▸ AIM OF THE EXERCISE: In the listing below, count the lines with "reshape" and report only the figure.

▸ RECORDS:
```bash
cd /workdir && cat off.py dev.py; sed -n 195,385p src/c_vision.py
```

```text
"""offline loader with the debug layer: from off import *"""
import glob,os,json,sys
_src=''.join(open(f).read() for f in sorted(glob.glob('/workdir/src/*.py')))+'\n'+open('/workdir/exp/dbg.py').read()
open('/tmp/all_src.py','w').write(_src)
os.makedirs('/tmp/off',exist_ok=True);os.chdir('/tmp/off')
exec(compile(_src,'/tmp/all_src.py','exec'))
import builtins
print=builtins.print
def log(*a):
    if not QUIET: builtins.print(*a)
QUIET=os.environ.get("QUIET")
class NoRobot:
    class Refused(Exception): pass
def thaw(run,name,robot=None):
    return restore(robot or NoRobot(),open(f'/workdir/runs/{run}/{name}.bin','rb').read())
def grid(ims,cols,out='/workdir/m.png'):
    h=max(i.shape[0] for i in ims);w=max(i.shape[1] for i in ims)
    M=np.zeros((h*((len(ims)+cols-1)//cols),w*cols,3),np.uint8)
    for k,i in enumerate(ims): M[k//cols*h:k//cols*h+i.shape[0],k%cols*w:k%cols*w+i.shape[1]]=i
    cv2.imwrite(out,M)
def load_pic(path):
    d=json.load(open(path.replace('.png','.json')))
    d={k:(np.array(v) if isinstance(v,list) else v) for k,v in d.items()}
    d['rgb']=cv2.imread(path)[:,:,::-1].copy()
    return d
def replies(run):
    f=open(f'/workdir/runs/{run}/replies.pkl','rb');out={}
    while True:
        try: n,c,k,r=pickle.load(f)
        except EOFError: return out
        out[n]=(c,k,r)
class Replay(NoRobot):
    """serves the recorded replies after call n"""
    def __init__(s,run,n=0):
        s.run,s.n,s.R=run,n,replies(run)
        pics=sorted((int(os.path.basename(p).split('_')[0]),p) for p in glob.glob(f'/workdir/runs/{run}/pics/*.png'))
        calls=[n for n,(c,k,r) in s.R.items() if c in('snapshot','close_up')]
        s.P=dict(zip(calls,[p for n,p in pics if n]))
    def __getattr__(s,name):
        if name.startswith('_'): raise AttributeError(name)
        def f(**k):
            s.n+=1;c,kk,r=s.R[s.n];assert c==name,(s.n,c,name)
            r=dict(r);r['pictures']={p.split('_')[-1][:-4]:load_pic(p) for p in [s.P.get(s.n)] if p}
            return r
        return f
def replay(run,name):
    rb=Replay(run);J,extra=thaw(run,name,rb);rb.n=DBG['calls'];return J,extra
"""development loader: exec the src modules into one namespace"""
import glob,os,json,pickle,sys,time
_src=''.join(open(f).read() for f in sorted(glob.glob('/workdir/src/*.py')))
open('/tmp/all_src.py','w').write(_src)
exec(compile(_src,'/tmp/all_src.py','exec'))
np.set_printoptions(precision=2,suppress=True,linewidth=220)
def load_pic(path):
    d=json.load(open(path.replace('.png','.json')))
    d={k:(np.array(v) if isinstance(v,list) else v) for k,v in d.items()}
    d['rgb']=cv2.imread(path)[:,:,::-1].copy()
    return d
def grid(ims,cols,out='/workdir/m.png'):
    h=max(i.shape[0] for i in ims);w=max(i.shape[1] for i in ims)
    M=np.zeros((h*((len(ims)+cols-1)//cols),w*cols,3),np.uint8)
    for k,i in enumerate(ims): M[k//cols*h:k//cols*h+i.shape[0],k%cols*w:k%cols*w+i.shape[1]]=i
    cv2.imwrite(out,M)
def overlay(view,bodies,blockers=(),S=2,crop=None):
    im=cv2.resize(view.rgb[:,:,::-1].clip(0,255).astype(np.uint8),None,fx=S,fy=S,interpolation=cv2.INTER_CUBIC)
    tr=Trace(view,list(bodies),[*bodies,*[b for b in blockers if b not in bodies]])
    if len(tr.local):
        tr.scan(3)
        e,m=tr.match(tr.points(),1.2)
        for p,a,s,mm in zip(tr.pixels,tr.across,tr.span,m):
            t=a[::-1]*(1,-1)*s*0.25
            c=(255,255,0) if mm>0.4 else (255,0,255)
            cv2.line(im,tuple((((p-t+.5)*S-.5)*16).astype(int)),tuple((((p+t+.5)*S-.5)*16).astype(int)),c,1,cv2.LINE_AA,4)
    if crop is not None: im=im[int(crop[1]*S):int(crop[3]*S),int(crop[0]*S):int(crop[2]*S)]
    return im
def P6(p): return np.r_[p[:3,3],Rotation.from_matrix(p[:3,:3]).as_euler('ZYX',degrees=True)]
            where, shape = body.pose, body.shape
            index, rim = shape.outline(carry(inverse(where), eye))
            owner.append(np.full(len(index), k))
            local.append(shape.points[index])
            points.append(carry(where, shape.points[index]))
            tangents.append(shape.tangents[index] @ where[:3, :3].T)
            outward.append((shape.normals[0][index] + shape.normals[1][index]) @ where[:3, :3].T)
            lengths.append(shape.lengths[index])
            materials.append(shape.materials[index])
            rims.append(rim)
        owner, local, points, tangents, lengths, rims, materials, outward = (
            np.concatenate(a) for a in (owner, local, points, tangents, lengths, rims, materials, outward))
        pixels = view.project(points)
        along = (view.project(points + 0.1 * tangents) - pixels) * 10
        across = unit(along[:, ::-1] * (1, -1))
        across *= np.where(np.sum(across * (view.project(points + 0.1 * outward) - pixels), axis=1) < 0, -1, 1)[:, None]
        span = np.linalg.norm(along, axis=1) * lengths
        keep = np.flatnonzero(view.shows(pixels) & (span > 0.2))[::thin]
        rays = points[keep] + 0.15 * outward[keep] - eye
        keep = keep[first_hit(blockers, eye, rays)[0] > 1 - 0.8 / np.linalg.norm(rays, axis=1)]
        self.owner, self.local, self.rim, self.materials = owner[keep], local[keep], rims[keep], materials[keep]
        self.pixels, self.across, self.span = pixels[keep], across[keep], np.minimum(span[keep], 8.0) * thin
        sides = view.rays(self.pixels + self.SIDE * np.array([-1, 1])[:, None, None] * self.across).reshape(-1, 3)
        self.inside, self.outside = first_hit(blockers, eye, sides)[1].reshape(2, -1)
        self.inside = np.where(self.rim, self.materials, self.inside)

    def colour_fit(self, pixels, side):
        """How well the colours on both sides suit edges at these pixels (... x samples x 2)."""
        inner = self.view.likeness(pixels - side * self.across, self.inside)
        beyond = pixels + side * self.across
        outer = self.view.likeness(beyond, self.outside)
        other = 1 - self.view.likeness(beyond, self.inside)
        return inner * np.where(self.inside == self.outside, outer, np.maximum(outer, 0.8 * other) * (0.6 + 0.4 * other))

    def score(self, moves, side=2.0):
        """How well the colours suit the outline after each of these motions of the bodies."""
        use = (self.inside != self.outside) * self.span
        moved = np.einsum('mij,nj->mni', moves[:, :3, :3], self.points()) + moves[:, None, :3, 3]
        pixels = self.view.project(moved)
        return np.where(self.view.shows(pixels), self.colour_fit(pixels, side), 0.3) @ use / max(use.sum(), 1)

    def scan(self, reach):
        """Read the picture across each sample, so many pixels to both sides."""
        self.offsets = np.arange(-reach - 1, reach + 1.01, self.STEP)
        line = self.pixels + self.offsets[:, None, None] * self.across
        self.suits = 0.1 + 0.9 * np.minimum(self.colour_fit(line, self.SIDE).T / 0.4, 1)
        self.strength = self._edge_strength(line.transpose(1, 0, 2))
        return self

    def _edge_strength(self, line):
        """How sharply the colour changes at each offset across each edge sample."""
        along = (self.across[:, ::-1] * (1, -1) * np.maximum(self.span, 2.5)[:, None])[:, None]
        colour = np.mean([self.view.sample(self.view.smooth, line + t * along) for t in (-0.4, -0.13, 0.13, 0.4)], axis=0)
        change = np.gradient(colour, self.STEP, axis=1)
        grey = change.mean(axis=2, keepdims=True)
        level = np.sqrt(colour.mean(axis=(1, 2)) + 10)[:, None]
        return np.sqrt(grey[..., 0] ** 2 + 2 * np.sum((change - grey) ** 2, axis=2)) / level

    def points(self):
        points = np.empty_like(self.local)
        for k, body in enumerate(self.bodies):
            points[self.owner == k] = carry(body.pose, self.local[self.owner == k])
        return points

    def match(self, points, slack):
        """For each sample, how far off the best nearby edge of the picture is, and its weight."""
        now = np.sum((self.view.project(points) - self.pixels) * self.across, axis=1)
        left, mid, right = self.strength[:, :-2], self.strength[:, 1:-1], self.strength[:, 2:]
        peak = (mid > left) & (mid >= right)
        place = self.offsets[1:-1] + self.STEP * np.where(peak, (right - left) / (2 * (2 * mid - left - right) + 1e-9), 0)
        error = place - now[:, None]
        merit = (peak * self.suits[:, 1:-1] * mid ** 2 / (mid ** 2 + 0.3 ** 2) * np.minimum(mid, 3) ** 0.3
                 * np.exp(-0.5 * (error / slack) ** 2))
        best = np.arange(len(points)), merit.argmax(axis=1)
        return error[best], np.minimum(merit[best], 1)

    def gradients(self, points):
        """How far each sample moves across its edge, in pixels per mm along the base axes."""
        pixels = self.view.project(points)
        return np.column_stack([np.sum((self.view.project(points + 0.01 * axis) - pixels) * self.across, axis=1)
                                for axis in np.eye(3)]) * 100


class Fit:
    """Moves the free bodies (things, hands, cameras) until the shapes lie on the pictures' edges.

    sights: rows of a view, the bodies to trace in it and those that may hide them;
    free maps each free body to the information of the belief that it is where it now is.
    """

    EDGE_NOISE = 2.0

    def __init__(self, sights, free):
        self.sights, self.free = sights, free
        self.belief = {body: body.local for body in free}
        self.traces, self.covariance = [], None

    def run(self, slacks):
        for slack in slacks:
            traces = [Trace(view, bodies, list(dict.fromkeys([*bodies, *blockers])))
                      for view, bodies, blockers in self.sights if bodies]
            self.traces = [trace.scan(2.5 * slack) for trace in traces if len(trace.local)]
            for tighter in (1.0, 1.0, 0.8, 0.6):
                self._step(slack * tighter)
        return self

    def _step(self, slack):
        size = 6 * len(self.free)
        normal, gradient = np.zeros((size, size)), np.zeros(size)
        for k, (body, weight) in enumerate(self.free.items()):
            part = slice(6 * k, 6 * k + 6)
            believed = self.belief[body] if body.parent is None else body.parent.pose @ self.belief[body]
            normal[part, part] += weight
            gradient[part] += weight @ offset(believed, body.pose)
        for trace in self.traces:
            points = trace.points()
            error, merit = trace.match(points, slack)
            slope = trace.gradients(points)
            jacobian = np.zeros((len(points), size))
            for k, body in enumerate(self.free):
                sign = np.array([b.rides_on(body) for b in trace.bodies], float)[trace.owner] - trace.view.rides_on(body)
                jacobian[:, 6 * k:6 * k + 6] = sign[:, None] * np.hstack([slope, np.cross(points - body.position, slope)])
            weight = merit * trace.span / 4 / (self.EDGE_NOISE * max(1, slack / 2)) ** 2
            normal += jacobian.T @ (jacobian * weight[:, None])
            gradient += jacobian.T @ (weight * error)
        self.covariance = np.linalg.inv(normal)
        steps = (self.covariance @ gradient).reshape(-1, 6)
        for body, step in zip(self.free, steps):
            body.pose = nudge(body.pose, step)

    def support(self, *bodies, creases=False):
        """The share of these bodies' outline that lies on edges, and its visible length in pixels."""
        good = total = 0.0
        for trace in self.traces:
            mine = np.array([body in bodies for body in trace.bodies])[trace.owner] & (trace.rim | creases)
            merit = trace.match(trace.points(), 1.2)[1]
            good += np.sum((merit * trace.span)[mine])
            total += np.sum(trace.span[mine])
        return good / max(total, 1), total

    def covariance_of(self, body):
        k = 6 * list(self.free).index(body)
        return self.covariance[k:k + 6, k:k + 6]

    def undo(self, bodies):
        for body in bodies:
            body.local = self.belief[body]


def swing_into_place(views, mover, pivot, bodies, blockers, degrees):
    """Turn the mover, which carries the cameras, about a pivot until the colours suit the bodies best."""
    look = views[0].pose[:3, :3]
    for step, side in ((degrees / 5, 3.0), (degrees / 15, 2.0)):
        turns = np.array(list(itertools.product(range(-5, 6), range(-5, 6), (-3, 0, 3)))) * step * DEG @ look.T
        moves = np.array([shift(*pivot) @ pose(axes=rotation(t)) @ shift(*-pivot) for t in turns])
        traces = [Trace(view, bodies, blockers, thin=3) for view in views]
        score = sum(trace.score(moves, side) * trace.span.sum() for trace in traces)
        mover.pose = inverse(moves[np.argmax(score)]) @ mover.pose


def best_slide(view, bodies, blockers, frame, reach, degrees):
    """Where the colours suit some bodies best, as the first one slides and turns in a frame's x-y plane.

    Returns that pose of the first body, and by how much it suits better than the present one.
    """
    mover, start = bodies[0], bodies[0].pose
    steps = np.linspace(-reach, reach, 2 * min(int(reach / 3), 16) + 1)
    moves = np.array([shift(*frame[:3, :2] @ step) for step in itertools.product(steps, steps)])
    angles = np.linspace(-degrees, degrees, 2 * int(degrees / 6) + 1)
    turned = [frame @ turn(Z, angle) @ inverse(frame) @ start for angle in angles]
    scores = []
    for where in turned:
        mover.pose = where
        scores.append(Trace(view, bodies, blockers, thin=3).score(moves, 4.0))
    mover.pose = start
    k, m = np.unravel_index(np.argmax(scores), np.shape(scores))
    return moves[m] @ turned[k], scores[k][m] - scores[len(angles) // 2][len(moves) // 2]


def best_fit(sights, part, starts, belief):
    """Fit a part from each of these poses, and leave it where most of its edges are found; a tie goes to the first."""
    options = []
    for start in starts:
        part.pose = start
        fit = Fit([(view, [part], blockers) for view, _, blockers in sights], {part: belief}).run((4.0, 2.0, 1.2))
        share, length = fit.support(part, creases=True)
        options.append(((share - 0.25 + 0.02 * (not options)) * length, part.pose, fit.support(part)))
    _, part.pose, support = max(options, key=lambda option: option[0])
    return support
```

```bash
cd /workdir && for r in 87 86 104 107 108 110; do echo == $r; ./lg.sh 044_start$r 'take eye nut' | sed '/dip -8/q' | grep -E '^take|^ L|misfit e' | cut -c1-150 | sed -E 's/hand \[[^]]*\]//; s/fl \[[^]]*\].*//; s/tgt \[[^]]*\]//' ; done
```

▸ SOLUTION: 3